我抓住了那个冰冷的东西——手感沉重,像是一把长柄的锤子或扳手之类的工具!根本来不及思考这是什么,我凭着求生的本能,抓住它,用尽全身力气,朝着扑来的黑影,朝着那具最近的、浸泡着苍白轮廓的玻璃容器,狠狠砸了过去!
“不!!!”孙曼丽发出一声凄厉到变调的尖叫。
“砰!!!!——”
巨大的、震耳欲聋的爆裂声!
厚重的玻璃无法承受重击,瞬间炸开!
冰冷的、带着强烈刺鼻气味的液体海啸般奔涌而出,劈头盖脸地冲击在我身上,巨大的冲力将我狠狠掀翻在地!
玻璃碎片四溅飞射。
我被那液体呛得剧烈咳嗽,眼睛刺痛无法睁开,浑身湿透,冰冷彻骨。

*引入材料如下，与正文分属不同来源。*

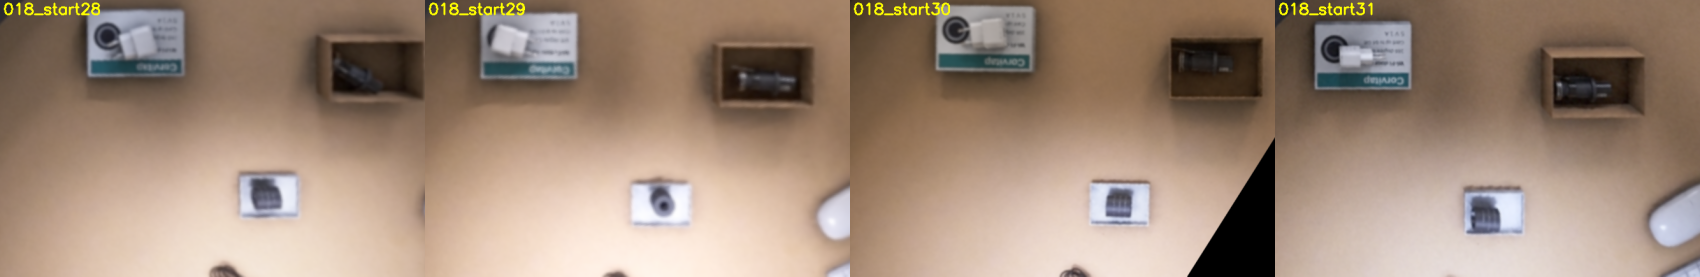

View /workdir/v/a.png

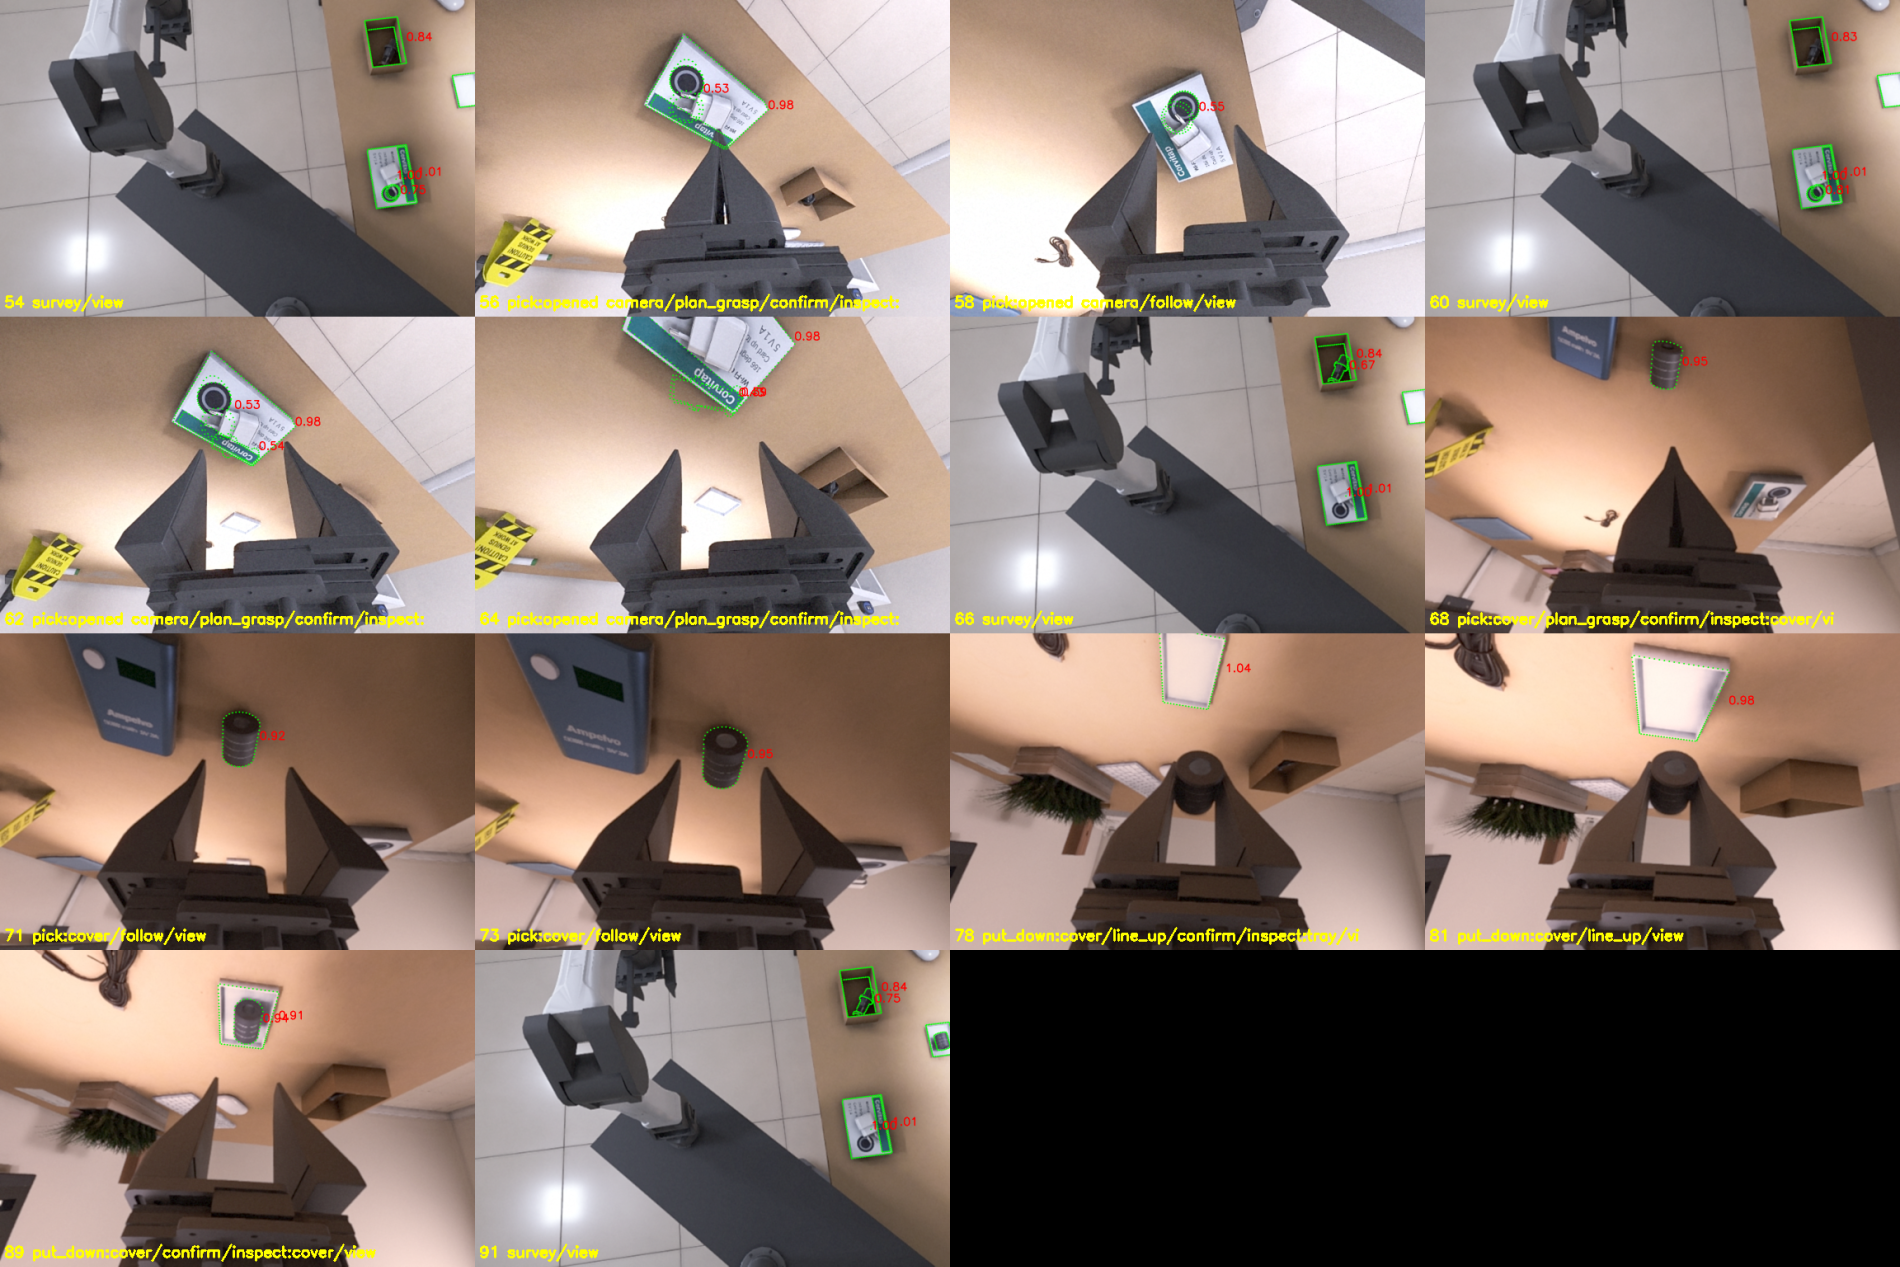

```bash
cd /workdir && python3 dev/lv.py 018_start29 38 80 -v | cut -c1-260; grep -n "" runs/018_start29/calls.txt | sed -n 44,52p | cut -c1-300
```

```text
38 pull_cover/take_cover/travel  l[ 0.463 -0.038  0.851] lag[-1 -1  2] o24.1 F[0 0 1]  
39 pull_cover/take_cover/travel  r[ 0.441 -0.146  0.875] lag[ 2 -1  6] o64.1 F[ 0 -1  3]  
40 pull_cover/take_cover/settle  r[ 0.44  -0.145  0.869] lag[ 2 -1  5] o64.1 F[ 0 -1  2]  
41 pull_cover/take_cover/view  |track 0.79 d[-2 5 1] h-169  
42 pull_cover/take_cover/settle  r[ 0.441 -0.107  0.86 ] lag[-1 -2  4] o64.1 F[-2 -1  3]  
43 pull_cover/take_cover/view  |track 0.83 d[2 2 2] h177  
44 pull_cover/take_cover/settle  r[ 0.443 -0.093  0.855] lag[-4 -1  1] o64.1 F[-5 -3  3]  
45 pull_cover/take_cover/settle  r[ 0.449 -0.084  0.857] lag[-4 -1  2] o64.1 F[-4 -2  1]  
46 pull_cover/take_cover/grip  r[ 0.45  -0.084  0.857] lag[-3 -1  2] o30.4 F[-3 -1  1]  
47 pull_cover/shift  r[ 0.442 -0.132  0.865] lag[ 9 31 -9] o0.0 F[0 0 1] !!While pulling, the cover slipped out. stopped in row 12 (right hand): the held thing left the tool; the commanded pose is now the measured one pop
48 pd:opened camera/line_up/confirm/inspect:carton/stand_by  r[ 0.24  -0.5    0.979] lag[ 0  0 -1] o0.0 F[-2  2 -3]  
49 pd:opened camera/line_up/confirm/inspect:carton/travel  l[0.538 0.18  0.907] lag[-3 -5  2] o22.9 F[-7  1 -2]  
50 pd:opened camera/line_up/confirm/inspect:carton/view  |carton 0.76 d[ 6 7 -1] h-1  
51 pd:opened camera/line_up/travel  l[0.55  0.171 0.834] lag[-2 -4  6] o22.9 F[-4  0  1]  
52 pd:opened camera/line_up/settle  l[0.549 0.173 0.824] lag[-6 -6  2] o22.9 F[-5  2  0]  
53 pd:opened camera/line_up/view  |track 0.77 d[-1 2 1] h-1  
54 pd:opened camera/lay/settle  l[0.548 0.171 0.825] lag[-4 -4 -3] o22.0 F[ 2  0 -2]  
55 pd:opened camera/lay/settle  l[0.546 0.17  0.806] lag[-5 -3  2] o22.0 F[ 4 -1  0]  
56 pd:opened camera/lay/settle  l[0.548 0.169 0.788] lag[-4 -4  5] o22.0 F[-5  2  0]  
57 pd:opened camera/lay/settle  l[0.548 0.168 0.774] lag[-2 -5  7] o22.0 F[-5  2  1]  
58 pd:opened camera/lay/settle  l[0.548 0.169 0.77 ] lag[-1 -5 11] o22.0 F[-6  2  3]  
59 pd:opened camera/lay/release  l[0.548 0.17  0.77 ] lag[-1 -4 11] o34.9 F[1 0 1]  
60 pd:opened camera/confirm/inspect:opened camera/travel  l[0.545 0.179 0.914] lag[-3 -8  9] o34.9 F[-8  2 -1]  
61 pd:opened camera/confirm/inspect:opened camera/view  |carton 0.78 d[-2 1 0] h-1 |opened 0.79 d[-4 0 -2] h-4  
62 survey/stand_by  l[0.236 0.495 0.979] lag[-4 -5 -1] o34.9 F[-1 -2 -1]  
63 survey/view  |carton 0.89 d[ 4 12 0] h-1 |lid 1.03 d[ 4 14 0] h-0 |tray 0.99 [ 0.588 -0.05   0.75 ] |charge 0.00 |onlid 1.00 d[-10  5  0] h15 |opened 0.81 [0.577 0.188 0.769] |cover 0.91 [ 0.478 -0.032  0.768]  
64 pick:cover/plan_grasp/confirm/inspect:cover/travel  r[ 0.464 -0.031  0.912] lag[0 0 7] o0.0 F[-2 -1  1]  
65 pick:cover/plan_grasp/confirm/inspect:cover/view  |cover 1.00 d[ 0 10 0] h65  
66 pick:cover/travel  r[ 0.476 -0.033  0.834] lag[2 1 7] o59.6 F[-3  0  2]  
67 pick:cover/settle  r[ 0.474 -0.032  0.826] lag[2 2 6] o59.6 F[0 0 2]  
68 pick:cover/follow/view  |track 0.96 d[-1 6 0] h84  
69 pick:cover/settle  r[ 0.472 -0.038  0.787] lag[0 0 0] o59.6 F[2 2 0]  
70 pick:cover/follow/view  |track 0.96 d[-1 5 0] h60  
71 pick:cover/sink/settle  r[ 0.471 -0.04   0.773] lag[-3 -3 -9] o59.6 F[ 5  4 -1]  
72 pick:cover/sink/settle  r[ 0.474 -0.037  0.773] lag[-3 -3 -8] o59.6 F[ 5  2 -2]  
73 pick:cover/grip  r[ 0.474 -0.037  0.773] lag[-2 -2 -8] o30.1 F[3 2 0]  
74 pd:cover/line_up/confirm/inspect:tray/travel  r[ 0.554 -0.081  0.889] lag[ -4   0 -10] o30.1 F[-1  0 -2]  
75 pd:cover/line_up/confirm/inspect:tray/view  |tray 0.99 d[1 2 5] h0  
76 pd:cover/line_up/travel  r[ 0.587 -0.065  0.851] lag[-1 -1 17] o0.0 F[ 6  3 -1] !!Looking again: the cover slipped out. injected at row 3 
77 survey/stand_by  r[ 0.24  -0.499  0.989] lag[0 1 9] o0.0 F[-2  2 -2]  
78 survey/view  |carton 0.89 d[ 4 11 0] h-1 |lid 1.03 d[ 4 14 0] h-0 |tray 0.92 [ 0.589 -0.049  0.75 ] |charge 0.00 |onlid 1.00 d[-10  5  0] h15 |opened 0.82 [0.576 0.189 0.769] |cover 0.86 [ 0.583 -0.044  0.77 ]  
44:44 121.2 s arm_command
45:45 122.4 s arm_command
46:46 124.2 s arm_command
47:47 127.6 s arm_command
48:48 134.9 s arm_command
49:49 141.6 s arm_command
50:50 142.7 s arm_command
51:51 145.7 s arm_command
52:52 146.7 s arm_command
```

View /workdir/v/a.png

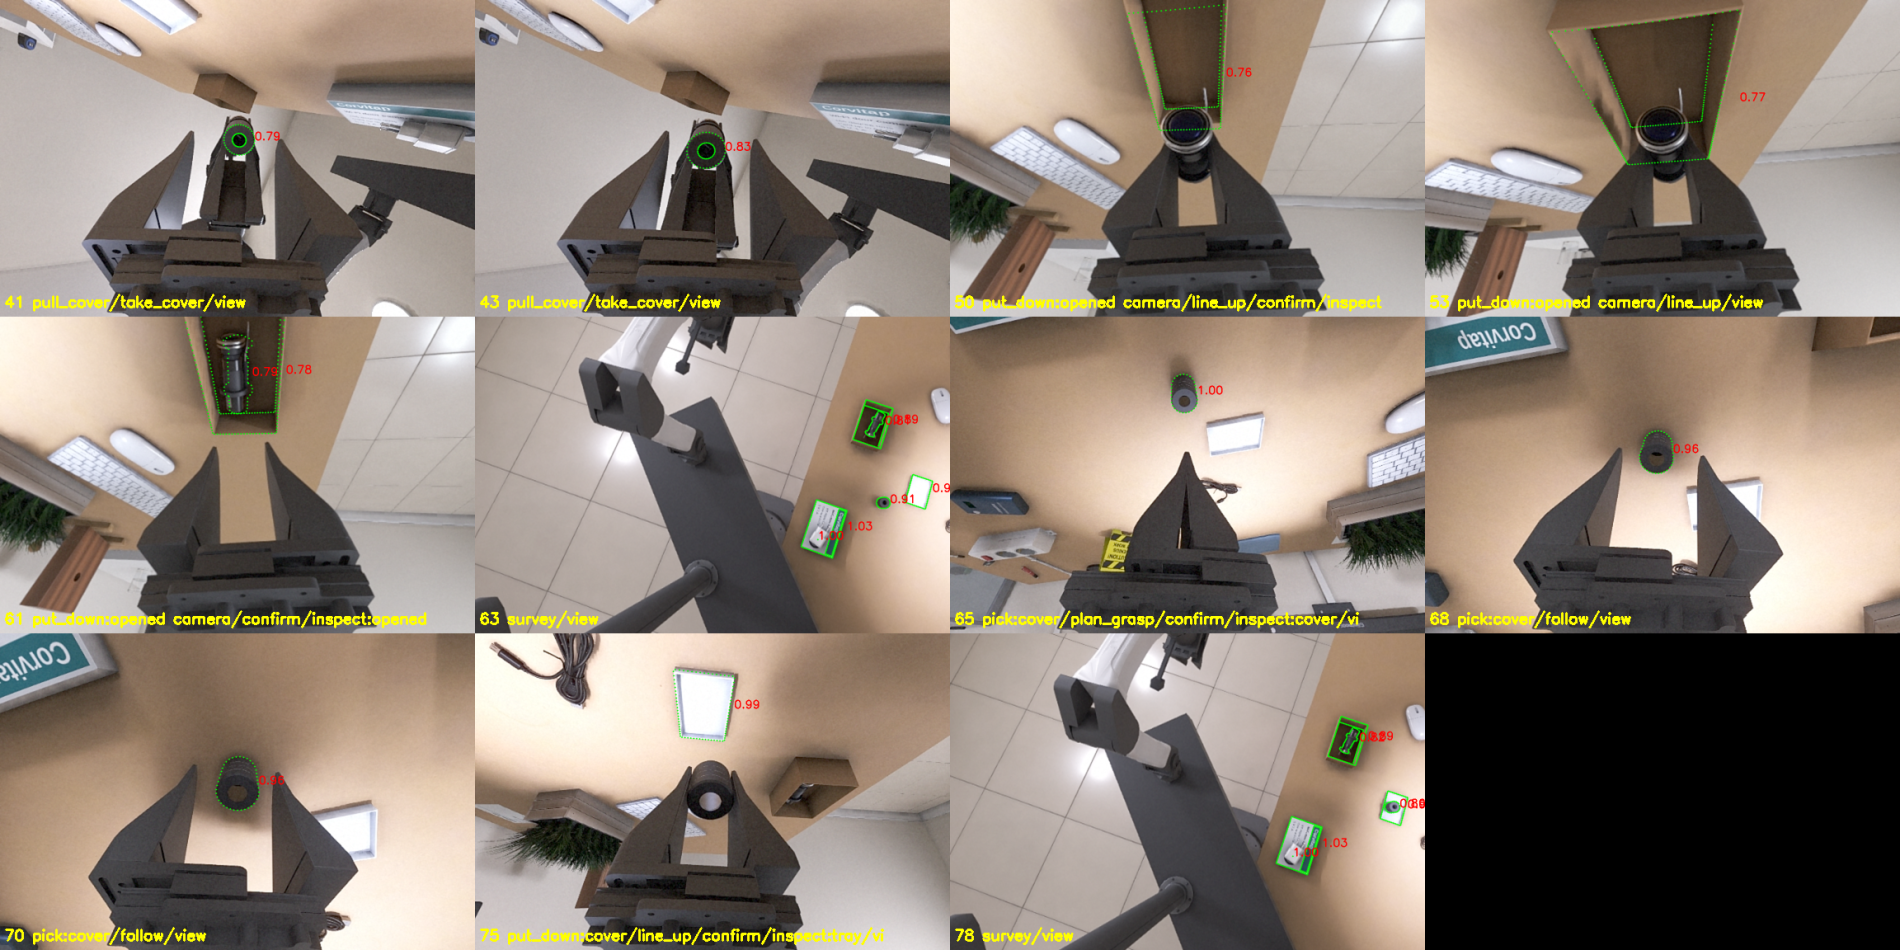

手里还死死攥着那件救了我一时的“武器”。
液体的奔流声,玻璃碎片的持续掉落声,我自己的呛咳声……
以及,孙曼丽那一声高亢之后,陷入的、极度恐怖的死寂。
我艰难地抹开糊住眼睛的粘稠液体,挣扎着想爬起来。
借着头顶入口的微光,我看到孙曼丽僵立在几步之外,她的旗袍下摆被飞溅的液体打湿,脸上那种完美面具彻底碎裂,只剩下一种极致的、无法置信的惊骇和……心痛?她死死盯着爆裂的容器方向,嘴唇哆嗦着,却发不出一点声音。
冰冷的液体在地面上蔓延,浸泡着一切。
然后,一个东西,随着流淌的液体和残存的玻璃渣,滑到了我的腿边。
苍白,浮肿,僵硬,保持着一种诡异的蜷缩姿态。皮肤是一种死气的、泡发的白,长长的头发海草般黏连在脸颊和躯干上。它……她……毫无生气,眼睛紧闭,嘴唇微张,保持着一种永恒的、绝望的沉默。
我砸碎了一个“收藏品”。
我看到了“永恒”的真实模样。
“啊……啊啊啊——!!!”
这一次,尖叫终于冲破了我的喉咙,嘶哑,破碎,充满了无法用语言形容的极致恐惧。